Sadly the experiment had to be cut short because we had so many textiles go mouldy that the bath had to be used to soak them in very unfriendly solutions for a few weeks so the slugs were evacuated back to the garden. One eventually found its own way back though. It made a little home under a shampoo bottle and sneaks out to help with the cleaning at a leisurely pace.
Tuesday 5 April 2016
Tuesday 9 February 2016
Leaving
This is hard to write, but even harder to do. We’re leaving Japan. It was not in our plan, but then, so much that happens in life isn’t that I’m not sure why we bother with plans anyway. We’re here until roughly summer, and after that we’ll be heading to sunny/windy/rainy/snowy Tasmania (you’ll understand if you’ve ever visited Tasmania).

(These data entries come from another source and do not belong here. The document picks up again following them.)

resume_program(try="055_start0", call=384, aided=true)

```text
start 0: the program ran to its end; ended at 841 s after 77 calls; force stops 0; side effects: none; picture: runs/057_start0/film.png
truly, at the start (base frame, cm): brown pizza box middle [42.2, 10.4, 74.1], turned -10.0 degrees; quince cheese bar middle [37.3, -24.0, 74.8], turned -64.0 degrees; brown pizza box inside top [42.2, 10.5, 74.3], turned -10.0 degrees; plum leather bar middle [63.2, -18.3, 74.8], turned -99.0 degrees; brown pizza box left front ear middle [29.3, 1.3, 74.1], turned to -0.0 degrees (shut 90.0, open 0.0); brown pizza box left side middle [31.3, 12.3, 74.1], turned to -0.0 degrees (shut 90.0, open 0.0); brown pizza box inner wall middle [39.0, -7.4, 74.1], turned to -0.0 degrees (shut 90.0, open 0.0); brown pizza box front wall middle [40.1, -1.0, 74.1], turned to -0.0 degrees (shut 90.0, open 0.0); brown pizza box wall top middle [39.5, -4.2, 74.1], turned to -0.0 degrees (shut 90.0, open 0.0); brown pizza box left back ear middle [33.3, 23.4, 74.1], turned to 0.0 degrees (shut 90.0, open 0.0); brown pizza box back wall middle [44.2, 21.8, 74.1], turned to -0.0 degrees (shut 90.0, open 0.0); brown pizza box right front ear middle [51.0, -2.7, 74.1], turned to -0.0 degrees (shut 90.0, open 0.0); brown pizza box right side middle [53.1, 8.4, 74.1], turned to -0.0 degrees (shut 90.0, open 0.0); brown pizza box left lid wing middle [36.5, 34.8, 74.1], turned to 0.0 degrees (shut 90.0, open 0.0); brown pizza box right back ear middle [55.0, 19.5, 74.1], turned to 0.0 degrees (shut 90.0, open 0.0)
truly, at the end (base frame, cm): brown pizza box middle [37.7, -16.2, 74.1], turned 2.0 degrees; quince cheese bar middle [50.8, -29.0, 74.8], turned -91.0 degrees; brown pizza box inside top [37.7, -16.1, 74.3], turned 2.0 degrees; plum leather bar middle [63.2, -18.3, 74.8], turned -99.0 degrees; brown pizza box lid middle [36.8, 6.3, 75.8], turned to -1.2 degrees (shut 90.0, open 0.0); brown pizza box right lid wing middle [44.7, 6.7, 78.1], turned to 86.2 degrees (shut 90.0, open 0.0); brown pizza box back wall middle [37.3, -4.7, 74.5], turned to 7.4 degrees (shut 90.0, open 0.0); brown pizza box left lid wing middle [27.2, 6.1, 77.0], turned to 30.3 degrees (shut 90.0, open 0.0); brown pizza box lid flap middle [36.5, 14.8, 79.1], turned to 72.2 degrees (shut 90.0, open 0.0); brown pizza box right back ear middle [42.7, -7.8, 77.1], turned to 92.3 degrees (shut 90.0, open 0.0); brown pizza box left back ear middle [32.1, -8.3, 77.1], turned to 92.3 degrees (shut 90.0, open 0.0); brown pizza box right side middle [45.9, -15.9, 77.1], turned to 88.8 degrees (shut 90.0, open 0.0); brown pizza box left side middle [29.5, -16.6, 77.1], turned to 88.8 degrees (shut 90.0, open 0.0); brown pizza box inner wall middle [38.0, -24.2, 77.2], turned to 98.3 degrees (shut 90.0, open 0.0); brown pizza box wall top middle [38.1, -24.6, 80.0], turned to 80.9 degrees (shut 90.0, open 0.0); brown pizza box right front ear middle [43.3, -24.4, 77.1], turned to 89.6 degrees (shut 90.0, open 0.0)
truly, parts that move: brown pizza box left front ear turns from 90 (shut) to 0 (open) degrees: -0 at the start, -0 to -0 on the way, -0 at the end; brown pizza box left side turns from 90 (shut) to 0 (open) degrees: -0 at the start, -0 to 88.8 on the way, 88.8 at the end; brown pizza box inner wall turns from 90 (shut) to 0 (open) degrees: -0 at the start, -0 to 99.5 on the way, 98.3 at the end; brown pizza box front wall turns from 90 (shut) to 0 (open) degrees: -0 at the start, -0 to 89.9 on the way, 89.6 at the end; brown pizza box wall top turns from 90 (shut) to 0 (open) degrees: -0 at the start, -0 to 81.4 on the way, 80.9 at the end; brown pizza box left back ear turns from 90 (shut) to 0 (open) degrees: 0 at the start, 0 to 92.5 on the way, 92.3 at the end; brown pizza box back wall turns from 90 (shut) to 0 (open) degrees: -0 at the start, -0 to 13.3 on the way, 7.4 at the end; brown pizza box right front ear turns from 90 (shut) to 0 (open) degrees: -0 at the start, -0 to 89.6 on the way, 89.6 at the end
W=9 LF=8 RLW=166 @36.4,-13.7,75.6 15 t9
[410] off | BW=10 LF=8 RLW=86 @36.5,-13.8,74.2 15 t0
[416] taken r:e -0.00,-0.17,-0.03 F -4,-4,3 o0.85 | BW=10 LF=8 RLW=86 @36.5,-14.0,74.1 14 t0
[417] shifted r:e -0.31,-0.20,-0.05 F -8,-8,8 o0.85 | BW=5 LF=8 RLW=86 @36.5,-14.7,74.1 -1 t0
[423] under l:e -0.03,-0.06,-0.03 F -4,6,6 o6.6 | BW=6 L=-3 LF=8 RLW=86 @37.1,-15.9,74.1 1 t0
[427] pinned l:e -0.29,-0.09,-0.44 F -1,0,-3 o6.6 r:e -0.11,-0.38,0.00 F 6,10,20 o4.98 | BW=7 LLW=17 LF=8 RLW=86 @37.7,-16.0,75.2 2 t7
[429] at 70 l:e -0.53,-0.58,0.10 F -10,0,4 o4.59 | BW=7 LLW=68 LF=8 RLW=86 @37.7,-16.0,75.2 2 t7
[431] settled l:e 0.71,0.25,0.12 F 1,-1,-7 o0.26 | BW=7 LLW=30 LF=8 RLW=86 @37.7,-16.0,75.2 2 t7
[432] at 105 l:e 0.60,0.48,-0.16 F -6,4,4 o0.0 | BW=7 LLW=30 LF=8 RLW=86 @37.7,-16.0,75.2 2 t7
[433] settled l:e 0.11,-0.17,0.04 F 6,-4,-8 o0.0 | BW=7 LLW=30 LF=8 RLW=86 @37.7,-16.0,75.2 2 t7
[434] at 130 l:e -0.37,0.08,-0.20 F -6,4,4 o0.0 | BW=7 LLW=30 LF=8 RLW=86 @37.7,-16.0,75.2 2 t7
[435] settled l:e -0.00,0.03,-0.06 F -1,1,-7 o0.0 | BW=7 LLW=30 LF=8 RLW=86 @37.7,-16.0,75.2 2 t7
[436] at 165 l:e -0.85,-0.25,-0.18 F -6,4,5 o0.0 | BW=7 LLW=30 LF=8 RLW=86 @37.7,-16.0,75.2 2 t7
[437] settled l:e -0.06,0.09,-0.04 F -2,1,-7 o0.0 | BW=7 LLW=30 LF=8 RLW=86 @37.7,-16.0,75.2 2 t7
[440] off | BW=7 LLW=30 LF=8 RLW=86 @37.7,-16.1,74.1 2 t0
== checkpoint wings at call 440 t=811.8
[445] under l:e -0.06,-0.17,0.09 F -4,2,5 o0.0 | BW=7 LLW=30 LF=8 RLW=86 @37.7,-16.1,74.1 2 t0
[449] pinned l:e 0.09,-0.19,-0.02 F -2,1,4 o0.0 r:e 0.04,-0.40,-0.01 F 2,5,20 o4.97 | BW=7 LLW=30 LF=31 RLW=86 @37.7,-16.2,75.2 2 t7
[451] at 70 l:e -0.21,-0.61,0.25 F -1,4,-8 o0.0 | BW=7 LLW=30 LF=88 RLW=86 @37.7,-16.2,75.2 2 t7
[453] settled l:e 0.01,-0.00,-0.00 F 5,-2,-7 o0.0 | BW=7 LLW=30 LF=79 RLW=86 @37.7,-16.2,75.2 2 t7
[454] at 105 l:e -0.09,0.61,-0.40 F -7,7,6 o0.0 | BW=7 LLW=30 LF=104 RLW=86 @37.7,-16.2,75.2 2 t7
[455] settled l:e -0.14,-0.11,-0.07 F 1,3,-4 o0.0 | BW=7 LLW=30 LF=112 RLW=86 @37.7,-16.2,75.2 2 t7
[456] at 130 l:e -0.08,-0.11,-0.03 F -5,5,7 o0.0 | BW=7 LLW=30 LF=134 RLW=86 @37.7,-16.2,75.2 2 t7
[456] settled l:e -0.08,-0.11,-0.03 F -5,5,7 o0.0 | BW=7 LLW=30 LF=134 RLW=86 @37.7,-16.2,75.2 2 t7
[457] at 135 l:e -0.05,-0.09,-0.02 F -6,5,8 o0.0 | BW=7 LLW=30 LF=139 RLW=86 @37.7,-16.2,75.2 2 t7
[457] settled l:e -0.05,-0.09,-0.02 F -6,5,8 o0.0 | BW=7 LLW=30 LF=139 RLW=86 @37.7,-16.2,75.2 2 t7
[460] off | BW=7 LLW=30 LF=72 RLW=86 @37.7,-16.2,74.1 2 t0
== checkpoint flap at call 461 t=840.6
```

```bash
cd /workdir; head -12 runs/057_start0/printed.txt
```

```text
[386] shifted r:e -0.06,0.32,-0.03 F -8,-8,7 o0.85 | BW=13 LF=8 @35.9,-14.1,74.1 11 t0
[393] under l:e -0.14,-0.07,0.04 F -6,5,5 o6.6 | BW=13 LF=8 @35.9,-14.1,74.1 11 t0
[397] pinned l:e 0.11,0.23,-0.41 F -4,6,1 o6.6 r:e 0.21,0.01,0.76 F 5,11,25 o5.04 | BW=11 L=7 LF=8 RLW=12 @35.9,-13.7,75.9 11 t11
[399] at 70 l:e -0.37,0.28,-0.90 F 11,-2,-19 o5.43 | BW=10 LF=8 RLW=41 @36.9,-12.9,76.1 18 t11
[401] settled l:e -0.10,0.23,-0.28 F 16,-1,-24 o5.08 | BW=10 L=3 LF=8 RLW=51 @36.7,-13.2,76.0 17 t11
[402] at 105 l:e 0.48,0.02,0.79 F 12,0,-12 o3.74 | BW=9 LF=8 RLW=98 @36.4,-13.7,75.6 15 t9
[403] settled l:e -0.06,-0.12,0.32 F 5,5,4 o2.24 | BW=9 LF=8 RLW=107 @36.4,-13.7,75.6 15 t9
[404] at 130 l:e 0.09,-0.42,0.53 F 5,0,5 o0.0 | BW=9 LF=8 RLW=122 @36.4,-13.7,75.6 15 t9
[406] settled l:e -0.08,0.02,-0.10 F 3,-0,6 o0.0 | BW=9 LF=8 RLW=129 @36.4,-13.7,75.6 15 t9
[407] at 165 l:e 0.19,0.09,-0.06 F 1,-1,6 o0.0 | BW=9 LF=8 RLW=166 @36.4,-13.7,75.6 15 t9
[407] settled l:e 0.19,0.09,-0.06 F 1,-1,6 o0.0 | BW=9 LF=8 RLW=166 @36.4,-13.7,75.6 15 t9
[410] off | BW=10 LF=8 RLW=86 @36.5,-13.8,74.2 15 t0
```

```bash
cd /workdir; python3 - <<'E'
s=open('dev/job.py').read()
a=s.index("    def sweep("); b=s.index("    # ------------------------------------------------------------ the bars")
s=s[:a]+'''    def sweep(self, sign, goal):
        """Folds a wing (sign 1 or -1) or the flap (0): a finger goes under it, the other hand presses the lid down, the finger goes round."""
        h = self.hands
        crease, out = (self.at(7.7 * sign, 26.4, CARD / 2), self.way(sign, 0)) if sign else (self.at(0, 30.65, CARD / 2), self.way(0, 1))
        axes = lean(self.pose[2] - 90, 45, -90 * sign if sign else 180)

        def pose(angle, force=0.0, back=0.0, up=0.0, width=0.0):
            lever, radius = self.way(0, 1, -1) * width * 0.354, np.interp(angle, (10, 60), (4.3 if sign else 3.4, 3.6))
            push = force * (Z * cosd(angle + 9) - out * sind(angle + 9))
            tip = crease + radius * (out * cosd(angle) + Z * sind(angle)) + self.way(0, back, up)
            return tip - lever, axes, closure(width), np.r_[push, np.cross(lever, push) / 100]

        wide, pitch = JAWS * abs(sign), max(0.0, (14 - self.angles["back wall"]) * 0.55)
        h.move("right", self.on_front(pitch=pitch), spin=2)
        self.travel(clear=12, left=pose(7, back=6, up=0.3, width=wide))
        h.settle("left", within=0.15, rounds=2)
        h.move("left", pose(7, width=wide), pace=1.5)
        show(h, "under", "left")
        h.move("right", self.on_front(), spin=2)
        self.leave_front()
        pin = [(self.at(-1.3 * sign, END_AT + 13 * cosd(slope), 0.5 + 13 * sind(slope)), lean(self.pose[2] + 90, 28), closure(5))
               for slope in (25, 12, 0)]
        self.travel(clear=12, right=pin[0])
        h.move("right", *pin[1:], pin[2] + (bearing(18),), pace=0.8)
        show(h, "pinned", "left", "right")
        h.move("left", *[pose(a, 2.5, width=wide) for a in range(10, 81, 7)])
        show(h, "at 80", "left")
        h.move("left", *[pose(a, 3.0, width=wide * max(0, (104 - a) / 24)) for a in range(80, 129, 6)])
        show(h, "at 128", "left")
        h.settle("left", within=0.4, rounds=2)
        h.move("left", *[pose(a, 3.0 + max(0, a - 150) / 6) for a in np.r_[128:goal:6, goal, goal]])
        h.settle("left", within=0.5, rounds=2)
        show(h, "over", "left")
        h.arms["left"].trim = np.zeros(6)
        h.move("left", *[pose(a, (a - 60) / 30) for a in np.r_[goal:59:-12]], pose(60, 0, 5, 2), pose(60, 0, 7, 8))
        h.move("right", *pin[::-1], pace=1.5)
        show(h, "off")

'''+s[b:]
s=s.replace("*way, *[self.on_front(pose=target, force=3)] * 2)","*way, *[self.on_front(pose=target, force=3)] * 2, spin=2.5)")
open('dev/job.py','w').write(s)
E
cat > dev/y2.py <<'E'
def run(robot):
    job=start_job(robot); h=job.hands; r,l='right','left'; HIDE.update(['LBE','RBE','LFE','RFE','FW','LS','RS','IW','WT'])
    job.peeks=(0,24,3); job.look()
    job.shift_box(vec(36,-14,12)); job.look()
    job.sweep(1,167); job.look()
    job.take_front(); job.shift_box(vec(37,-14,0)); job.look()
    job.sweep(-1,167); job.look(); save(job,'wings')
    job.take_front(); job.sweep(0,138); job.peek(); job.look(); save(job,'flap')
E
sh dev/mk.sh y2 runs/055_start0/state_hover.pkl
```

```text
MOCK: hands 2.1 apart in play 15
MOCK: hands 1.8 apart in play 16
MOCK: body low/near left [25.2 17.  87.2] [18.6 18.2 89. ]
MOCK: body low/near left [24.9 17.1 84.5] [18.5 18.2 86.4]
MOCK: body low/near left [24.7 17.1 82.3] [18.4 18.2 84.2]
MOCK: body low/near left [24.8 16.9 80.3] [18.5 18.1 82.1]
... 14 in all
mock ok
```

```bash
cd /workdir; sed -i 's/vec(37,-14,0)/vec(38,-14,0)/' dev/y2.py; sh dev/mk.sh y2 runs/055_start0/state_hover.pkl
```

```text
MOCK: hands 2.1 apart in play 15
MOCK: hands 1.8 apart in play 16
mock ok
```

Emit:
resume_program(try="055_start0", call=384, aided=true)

It’s not you Japan, it’s us.
Well, it is a little Japan. Tiger needs a change and he
needs some support we can’t afford to provide here. We could have tried to find
a solution moving inside Japan, but there are other factors, the main one being
an extended family situation I don’t want to go into detail about but which
requires our presence ASAP. I have a ton of posts in my head waiting to be
written down, so I’ll keep the blog going until they run out and then see where
we’re at. I don’t know how well we’ll cope with repatriation. I really don’t.
I’ve spent more of my adult life in Japan than Australia.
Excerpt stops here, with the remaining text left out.